Q「最近気になっているITニュースはありますか?」
これは情報収集力・業界への関心・自分の意見を持てるかを見る質問です。
答え方のコツは、「ニュースの紹介」で終わらずに「自分がそれをどう見ているか、なぜ気になったか」まで話すことです。
参考になるテーマ例:
- 生成AI(ChatGPT・Claude)の業務活用と課題
- 政府・自治体のDX推進
- クラウド移行の加速とセキュリティリスク
- サイバー攻撃の増加と企業のセキュリティ対策
人事が実際に見ているポイント——本音の話
IT企業の採用面接で人事が重視するのは、以下の3点です。
① 学習意欲・成長意欲
未経験採用の場合、技術力そのものより「これからどれだけ伸びるか」を見ています。入社時点でプログラミングができなくても構いません。

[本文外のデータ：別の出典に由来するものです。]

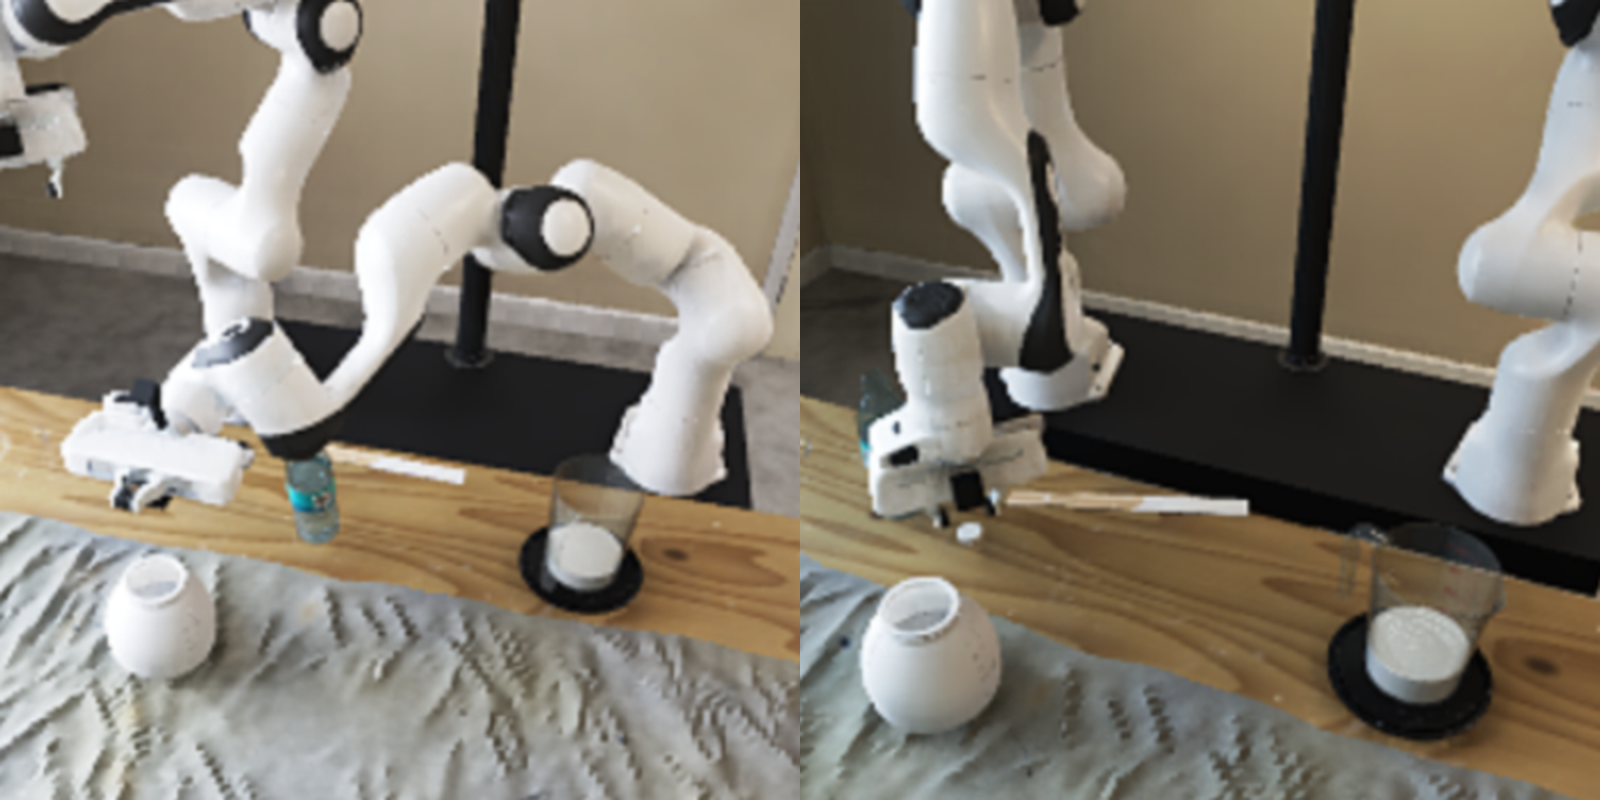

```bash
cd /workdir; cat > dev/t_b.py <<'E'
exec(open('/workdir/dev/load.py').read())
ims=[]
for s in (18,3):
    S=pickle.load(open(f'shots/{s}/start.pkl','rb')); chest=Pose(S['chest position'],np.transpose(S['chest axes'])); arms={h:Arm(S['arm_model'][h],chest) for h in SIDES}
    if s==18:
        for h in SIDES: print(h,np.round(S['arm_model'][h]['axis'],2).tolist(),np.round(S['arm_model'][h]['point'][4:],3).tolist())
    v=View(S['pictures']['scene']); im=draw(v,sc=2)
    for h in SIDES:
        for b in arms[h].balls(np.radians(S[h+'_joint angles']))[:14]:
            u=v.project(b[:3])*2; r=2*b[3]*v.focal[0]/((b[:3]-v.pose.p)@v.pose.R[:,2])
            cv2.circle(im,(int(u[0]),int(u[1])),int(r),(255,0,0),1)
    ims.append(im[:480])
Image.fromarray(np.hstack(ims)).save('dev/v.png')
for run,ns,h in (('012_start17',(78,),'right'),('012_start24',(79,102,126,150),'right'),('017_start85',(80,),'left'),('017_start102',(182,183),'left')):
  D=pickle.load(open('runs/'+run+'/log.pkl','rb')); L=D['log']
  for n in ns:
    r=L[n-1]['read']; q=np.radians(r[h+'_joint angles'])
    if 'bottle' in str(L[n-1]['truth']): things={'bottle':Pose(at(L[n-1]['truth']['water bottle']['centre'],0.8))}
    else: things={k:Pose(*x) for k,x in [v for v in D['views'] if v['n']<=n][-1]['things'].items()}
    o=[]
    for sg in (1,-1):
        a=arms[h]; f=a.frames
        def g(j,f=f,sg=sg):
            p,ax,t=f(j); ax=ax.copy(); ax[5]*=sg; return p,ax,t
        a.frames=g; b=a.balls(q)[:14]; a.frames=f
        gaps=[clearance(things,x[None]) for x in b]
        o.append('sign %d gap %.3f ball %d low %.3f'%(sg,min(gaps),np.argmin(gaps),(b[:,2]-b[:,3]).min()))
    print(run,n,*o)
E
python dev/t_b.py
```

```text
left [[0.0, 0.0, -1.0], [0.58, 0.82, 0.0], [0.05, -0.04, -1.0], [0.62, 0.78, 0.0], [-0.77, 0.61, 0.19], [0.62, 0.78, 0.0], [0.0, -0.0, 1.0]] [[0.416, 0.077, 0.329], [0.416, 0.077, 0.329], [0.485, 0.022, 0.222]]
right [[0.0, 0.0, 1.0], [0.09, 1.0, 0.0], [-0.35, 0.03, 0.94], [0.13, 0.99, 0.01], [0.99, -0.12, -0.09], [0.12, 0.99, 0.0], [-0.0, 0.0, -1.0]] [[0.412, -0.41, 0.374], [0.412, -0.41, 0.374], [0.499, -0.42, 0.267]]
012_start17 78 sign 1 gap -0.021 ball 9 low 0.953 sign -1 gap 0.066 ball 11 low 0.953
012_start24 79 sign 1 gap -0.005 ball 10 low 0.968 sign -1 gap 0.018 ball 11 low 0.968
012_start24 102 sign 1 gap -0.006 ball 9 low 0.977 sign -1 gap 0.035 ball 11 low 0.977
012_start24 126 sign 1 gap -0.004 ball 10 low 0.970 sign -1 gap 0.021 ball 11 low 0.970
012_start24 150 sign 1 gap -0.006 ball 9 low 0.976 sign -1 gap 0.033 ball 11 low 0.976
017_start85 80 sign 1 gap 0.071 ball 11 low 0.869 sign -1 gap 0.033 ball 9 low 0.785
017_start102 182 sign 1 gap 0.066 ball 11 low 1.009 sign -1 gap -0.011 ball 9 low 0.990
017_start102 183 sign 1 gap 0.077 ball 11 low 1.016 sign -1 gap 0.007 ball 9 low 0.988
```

「学ぶことが好きか」「困難に当たったときに諦めずに試行錯誤できるか」を、エピソードで示せることが大切です。
「大学で〇〇を学んだとき、最初は全く理解できなかったが、こういう方法で自分なりに取り組み、最終的に〇〇まで理解できた」という具体的な学習エピソードは非常に有効です。
② 論理的思考力——回答の「筋」が通っているか

面接での受け答えが、論理的に整理されているかどうかは非常に重要です。
「結論→理由→具体例→まとめ」という構造(いわゆるPREP法)を意識するだけで、話の伝わりやすさが格段に上がります。また、「なぜそう思うのですか?」という深掘り質問に対して、しっかり答えられるかどうかも見られています。
③ 人柄・協調性——チームで働ける人か
IT業界はチームで仕事をします。技術力が高くても、チームになじめない・コミュニケーションが一方的・指摘を受け入れられない、という人は採用が難しくなります。
面接での会話を通じて「この人とチームで仕事がしたいか」「報連相がちゃんとできそうか」「素直に成長できそうか」という視点で見ています。過度に緊張する必要はなく、素直で誠実な姿勢が最も大切です。
まとめ——SIerとSESの違いより「会社の中身」を見よ

この記事を最後まで読んでくれた就活生に、最も伝えたいことをまとめます。
SIerとSESの違いを理解することは、スタートラインに立つために必要です。でも最終的に重要なのは「SIerかSESか」ではなく、「その会社が自分を育ててくれる環境かどうか」です。
就活でIT企業を選ぶときに確認すべき本質的な問いは、以下の3つです。
- 入社後、自分はどんな仕事ができるのか?(研修・案件内容を具体的に確認)
- 3〜5年後、どんなエンジニアになれるのか?(先輩社員のキャリアパスを聞く)
- この会社の文化・雰囲気は自分に合っているか?(説明会・OB訪問で空気感をつかむ)
IT業界は、これからも社会に不可欠な産業であり続けます。AIの普及・DXの加速・クラウド化の進展により、ITエンジニアの需要は今後さらに高まっていくことは確実です。
不安を感じるのは当然です。でも情報を正しく理解して行動すれば、文系・未経験でもIT業界で活躍するチャンスは十分にあります。

この記事が、あなたの就活の「一歩」を踏み出すきっかけになれば嬉しいです!